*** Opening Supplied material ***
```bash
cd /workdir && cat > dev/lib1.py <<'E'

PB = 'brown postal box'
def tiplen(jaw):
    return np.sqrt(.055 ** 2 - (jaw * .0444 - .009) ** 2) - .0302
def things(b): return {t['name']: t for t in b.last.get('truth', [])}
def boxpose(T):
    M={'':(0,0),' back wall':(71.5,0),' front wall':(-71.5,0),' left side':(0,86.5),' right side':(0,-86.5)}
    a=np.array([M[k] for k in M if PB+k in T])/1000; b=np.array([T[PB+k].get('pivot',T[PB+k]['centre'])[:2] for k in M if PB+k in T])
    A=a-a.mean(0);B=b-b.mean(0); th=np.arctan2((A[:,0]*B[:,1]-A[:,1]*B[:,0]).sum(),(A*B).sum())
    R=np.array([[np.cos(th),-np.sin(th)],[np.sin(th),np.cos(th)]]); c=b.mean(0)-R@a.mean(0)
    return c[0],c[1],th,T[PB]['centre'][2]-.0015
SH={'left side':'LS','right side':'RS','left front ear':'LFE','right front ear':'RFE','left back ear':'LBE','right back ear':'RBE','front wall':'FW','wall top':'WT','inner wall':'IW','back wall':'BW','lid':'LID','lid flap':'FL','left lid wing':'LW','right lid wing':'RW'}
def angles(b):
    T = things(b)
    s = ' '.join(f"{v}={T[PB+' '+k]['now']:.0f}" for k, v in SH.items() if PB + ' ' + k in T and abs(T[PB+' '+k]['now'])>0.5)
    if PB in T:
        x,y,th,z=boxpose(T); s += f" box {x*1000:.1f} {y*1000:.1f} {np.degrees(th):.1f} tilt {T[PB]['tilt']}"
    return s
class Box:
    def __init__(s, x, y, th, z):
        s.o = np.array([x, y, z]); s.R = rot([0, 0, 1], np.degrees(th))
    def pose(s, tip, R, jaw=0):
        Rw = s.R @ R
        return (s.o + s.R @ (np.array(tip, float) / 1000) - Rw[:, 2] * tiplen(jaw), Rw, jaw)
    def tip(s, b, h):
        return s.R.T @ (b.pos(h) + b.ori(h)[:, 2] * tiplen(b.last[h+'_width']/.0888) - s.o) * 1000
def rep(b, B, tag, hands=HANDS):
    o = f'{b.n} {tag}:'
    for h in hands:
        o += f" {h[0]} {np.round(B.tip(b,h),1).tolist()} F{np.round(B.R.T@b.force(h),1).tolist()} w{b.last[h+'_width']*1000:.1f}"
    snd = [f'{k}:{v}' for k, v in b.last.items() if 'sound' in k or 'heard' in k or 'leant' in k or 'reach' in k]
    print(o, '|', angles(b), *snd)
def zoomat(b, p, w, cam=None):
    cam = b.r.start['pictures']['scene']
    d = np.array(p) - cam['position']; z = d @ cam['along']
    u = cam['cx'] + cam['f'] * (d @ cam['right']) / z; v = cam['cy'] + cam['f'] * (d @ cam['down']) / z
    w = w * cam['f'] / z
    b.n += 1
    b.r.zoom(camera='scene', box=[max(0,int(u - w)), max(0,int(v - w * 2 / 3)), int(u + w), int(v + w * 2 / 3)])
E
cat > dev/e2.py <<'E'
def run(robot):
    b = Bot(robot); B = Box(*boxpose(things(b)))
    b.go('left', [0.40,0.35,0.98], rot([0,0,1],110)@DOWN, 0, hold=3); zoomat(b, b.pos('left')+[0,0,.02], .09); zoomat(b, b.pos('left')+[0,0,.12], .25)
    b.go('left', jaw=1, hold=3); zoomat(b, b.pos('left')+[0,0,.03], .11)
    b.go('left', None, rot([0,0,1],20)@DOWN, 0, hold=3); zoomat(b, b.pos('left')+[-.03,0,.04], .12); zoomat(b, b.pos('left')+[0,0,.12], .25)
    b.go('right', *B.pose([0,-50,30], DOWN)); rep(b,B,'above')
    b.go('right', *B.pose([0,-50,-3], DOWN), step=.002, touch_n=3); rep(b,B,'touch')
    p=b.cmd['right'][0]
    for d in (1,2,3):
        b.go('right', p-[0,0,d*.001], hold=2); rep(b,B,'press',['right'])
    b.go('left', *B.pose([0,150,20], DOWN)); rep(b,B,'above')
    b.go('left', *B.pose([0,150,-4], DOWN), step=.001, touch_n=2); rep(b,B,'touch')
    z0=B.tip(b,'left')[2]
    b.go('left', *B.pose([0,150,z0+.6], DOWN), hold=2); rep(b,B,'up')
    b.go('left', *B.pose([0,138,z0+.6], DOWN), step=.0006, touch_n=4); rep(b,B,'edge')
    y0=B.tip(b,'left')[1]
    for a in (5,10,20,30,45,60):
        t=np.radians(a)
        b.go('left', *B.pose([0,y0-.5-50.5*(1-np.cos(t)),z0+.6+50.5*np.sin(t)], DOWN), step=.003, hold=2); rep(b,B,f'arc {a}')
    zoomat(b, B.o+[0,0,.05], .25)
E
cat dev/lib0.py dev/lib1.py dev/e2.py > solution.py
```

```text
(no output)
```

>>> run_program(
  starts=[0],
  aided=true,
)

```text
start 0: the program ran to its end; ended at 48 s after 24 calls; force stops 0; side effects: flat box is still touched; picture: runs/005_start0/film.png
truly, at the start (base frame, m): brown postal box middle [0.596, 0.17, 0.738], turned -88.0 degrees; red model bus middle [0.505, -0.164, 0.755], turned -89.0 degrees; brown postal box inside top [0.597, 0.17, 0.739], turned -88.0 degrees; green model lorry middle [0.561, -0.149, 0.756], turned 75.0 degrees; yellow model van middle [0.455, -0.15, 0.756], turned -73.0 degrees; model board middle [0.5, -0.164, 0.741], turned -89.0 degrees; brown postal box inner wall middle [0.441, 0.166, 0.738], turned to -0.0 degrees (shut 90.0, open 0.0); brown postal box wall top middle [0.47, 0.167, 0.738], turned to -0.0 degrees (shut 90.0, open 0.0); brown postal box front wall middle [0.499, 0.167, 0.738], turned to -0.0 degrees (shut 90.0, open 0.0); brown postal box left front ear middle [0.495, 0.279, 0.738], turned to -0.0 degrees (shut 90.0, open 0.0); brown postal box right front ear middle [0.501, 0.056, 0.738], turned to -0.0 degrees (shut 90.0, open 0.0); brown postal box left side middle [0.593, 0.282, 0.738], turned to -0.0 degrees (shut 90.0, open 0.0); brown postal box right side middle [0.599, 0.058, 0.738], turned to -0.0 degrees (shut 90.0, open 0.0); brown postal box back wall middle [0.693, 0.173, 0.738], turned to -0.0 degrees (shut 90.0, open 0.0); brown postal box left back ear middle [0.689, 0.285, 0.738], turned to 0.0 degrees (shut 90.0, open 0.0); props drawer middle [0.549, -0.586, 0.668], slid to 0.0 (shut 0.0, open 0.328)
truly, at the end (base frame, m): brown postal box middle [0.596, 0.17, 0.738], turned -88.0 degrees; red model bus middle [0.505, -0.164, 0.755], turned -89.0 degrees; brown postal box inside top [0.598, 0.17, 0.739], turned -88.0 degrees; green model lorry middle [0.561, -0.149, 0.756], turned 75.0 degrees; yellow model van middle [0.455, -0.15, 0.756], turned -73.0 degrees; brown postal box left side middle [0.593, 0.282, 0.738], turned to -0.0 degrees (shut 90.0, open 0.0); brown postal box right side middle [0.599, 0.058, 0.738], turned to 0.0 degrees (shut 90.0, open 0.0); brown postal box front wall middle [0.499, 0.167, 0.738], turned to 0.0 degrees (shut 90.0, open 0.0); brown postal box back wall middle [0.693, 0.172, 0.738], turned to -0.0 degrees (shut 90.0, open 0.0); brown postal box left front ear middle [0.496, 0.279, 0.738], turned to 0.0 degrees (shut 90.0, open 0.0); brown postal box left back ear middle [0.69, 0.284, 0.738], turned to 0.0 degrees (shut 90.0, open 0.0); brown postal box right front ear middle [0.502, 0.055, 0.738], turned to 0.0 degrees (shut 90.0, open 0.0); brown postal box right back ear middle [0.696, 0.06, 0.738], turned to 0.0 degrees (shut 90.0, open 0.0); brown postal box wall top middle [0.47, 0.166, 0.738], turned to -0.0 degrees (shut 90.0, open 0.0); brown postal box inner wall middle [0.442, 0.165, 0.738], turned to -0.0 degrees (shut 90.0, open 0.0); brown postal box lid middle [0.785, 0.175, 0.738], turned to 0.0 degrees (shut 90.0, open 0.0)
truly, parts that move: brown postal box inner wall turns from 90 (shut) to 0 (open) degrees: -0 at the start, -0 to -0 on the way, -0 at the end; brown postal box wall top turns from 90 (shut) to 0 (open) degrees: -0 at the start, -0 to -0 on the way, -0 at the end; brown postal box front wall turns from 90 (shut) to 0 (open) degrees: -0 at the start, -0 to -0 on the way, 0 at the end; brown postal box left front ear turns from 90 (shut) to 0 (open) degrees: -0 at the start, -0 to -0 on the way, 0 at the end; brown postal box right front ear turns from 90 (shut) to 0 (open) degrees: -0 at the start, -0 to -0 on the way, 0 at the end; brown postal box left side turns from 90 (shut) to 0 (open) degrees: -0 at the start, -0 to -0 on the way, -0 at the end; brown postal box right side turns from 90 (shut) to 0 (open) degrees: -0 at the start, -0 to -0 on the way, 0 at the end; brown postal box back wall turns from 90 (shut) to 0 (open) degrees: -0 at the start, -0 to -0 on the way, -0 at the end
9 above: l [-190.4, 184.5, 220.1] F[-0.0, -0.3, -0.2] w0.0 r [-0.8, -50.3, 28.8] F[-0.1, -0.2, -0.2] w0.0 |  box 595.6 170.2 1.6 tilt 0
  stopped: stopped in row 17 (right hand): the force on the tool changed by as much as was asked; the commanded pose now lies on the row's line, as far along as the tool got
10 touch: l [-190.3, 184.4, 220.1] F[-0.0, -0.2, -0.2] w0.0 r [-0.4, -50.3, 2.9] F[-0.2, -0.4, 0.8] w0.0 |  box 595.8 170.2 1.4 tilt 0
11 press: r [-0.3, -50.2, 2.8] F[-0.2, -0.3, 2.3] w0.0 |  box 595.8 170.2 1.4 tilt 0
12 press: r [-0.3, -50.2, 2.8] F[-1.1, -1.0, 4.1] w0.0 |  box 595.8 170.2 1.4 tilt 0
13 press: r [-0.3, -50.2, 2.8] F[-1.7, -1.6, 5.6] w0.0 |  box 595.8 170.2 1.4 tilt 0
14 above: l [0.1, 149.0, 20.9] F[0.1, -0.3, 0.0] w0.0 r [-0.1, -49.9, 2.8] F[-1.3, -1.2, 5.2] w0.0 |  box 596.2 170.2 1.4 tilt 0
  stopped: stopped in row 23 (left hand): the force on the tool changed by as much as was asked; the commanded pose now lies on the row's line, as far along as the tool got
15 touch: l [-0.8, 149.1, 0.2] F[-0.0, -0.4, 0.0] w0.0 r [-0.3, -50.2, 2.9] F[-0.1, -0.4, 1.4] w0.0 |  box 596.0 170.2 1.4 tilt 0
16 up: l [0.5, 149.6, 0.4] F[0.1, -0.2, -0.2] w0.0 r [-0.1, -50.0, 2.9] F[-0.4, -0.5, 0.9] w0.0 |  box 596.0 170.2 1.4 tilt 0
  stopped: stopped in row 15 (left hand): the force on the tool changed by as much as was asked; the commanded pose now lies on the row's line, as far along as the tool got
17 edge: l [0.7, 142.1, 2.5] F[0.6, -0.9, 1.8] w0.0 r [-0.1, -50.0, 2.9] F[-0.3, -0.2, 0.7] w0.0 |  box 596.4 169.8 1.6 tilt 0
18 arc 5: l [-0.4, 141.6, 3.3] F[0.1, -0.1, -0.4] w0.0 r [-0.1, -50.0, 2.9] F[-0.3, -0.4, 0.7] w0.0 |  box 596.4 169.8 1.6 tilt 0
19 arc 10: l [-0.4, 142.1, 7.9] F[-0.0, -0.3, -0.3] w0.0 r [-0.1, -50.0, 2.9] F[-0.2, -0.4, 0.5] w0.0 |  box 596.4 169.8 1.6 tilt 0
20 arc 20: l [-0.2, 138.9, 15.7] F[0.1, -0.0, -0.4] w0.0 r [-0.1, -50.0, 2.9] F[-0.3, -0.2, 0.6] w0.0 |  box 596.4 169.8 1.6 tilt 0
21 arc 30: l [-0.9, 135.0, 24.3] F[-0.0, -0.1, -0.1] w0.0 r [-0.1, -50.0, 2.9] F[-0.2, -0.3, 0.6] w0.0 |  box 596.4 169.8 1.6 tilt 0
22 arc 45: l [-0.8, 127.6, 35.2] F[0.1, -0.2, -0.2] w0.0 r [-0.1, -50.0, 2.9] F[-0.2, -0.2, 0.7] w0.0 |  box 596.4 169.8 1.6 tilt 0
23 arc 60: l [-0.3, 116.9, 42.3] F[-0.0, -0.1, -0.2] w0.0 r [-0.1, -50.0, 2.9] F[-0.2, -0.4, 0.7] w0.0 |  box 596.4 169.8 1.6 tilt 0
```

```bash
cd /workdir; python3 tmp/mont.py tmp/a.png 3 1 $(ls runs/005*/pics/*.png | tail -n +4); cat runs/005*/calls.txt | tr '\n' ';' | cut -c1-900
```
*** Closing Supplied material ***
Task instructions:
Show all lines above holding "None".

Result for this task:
def zoomat(b, p, w, cam=None):
    b.go('left', None, rot([0,0,1],20)@DOWN, 0, hold=3); zoomat(b, b.pos('left')+[-.03,0,.04], .12); zoomat(b, b.pos('left')+[0,0,.12], .25)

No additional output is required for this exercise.